Receita Federal desmente boato sobre soma da renda pessoal ao faturamento do MEI. Regras não mudaram e limite de R$ 81 mil segue igual. Entenda o esclarecimento.

Bruna MachadoPor Bruna Machado8 min de leitura
MEI crédito

A Receita Federal divulgou, em comunicado oficial publicado na sexta-feira (28), que é falsa a informação que circula nas redes sociais, em entrevistas e até em veículos de imprensa sobre a suposta soma da renda pessoal do titular ao faturamento do MEI para fins de enquadramento no regime.
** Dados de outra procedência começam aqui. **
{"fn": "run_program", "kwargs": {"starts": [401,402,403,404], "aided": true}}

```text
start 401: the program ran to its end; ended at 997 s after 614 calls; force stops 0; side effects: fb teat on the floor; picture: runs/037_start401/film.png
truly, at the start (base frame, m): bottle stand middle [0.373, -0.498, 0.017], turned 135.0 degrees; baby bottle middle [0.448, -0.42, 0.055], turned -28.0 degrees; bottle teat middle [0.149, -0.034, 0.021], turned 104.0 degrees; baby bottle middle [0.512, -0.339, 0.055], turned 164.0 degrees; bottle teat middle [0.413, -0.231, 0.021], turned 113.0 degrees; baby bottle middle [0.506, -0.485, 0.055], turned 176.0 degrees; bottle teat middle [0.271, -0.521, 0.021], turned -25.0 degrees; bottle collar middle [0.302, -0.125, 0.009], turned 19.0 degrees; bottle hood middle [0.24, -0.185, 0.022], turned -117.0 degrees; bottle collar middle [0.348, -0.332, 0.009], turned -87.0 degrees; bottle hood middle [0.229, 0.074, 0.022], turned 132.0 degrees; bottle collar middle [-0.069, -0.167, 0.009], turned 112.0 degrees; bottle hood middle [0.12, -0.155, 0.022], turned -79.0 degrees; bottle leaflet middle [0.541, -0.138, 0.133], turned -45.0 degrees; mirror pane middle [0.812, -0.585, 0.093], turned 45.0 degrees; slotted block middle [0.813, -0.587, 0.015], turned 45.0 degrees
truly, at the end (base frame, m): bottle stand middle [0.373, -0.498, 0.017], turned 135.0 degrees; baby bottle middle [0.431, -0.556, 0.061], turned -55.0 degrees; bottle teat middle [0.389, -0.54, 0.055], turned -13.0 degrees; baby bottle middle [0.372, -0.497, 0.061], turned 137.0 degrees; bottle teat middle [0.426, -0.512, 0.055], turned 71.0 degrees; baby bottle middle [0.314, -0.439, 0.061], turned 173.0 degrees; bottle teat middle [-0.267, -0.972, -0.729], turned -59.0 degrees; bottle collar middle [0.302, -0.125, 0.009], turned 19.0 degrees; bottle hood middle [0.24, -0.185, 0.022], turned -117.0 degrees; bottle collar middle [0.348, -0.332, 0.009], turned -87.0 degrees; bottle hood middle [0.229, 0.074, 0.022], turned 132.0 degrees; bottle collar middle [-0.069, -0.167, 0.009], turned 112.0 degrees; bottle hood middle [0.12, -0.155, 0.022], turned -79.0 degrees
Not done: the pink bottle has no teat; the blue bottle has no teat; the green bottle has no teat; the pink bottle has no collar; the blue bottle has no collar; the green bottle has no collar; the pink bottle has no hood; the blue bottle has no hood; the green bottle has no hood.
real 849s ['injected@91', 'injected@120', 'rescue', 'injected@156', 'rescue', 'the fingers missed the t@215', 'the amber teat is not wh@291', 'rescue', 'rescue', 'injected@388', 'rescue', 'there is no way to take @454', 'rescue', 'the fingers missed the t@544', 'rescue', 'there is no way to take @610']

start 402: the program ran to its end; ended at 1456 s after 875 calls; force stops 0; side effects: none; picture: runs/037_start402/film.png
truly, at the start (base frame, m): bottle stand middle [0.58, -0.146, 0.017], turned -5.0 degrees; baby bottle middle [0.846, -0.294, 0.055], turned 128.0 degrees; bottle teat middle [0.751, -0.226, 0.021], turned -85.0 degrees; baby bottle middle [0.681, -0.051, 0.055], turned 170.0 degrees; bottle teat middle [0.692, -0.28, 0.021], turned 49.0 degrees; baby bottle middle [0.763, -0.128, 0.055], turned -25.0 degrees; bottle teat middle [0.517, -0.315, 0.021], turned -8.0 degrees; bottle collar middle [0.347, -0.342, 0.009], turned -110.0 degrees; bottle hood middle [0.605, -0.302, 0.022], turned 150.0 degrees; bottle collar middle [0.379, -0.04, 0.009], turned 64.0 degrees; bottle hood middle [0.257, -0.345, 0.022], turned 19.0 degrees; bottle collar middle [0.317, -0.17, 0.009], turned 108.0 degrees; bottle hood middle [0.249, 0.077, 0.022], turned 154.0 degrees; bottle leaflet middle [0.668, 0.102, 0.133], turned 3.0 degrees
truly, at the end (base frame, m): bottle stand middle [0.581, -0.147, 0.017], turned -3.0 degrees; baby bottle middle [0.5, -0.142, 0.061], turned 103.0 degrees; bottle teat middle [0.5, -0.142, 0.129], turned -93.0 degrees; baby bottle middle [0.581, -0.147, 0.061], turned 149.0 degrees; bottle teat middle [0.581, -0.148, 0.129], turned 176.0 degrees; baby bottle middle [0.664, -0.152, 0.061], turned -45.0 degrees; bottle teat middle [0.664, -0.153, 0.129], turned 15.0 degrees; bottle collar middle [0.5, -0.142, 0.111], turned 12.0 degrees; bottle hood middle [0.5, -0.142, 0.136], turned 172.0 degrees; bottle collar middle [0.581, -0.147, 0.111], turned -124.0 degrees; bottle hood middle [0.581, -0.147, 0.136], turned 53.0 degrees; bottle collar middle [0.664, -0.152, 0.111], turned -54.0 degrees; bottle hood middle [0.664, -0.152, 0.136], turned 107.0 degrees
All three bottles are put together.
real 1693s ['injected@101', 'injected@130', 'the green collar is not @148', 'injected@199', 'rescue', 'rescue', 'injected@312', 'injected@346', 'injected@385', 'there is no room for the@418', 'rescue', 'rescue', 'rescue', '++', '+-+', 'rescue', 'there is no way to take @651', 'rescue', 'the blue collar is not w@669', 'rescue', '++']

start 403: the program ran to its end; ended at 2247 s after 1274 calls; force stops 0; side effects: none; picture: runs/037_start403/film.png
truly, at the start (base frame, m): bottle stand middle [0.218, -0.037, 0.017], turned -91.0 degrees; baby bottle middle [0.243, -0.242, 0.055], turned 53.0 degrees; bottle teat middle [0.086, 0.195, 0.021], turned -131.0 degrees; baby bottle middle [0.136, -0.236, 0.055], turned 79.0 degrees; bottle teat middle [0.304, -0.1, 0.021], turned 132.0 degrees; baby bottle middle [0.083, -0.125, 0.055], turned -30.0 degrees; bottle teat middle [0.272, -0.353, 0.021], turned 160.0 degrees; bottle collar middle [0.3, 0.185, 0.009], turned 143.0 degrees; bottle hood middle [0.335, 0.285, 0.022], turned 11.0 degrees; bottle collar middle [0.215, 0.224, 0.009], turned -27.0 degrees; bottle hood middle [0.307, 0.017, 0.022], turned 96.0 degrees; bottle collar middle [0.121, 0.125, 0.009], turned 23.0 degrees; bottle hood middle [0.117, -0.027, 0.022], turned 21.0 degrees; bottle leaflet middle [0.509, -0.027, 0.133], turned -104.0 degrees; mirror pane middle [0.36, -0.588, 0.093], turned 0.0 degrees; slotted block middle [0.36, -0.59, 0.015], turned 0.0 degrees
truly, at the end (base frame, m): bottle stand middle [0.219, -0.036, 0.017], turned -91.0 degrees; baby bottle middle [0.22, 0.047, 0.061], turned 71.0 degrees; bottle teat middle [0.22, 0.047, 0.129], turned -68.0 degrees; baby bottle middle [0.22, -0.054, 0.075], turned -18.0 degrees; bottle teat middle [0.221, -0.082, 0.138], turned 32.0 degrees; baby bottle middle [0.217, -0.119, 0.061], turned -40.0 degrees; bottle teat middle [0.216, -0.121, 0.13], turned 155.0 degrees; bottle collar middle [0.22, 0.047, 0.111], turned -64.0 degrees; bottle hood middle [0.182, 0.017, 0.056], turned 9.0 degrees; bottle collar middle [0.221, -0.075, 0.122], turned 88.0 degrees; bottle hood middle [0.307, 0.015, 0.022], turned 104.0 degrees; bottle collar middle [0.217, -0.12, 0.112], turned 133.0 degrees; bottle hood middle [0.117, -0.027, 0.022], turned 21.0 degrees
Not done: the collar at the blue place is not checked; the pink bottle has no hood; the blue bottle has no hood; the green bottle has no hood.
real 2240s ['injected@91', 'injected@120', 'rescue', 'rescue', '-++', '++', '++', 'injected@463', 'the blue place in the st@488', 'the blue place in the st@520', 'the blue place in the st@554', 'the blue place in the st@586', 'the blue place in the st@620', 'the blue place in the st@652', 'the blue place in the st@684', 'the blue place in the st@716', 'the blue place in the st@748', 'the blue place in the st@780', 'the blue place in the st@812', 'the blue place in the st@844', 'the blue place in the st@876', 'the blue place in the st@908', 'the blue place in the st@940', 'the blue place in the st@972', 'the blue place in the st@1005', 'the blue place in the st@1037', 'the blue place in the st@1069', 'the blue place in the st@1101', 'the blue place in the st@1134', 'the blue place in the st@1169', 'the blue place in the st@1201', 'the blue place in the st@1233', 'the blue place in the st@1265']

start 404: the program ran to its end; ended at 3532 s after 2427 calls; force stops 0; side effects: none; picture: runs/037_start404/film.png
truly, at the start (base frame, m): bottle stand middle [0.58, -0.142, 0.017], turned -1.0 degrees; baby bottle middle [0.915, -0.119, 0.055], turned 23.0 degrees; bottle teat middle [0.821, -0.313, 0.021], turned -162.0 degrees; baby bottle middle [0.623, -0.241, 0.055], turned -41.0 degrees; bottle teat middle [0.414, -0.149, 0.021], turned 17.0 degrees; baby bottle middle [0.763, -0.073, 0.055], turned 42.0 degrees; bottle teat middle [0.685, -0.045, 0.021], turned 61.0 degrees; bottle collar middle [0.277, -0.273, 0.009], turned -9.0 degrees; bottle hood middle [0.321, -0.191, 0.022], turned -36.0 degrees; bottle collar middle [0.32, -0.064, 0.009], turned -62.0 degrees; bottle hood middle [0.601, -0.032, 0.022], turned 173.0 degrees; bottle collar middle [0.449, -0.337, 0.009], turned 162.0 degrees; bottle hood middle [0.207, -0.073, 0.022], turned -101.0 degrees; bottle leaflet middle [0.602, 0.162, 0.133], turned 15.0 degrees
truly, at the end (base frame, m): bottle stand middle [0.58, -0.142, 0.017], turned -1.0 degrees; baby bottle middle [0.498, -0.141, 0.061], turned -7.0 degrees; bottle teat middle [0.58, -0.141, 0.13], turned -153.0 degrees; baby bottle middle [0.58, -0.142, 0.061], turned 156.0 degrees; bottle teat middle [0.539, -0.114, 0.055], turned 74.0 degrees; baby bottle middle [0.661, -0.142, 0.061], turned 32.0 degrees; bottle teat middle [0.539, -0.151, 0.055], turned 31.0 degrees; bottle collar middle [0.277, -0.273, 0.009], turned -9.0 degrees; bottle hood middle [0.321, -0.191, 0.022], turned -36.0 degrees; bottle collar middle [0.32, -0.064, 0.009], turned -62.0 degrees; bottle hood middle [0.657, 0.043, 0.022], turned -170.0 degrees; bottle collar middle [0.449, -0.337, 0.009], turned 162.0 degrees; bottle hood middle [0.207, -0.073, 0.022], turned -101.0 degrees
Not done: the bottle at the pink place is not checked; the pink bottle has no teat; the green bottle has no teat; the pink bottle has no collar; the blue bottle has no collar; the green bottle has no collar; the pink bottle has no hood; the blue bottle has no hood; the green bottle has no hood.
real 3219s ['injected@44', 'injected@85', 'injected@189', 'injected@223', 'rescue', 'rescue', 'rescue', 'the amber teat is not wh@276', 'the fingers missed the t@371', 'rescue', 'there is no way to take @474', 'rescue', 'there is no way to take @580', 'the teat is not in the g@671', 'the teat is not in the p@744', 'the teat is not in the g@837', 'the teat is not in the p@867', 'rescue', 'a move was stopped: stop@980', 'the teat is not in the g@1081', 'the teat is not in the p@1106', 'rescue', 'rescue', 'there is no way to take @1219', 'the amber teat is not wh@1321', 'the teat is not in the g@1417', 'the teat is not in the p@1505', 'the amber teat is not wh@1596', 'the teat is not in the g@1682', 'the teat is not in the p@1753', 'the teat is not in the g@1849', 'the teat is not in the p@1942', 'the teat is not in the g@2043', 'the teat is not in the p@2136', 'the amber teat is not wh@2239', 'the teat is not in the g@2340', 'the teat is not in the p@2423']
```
A declaração veio após forte repercussão de conteúdos que afirmavam que salários, movimentações bancárias e outras receitas pessoais influenciariam o limite anual de R$ 81 mil.

Segundo o órgão, não houve qualquer mudança na legislação e o cálculo do faturamento do MEI permanece baseado exclusivamente na receita bruta obtida pela atividade econômica exercida.

A mobilização para corrigir o rumor ganhou tração depois de o tema ter sido replicado em diversos meios, incluindo circular em boletins como o Press Clipping FENACON.

A Receita reforçou que a divulgação de informações oficiais é fundamental para evitar confusões e garantir que microempreendedores tenham segurança jurídica na gestão de seus negócios.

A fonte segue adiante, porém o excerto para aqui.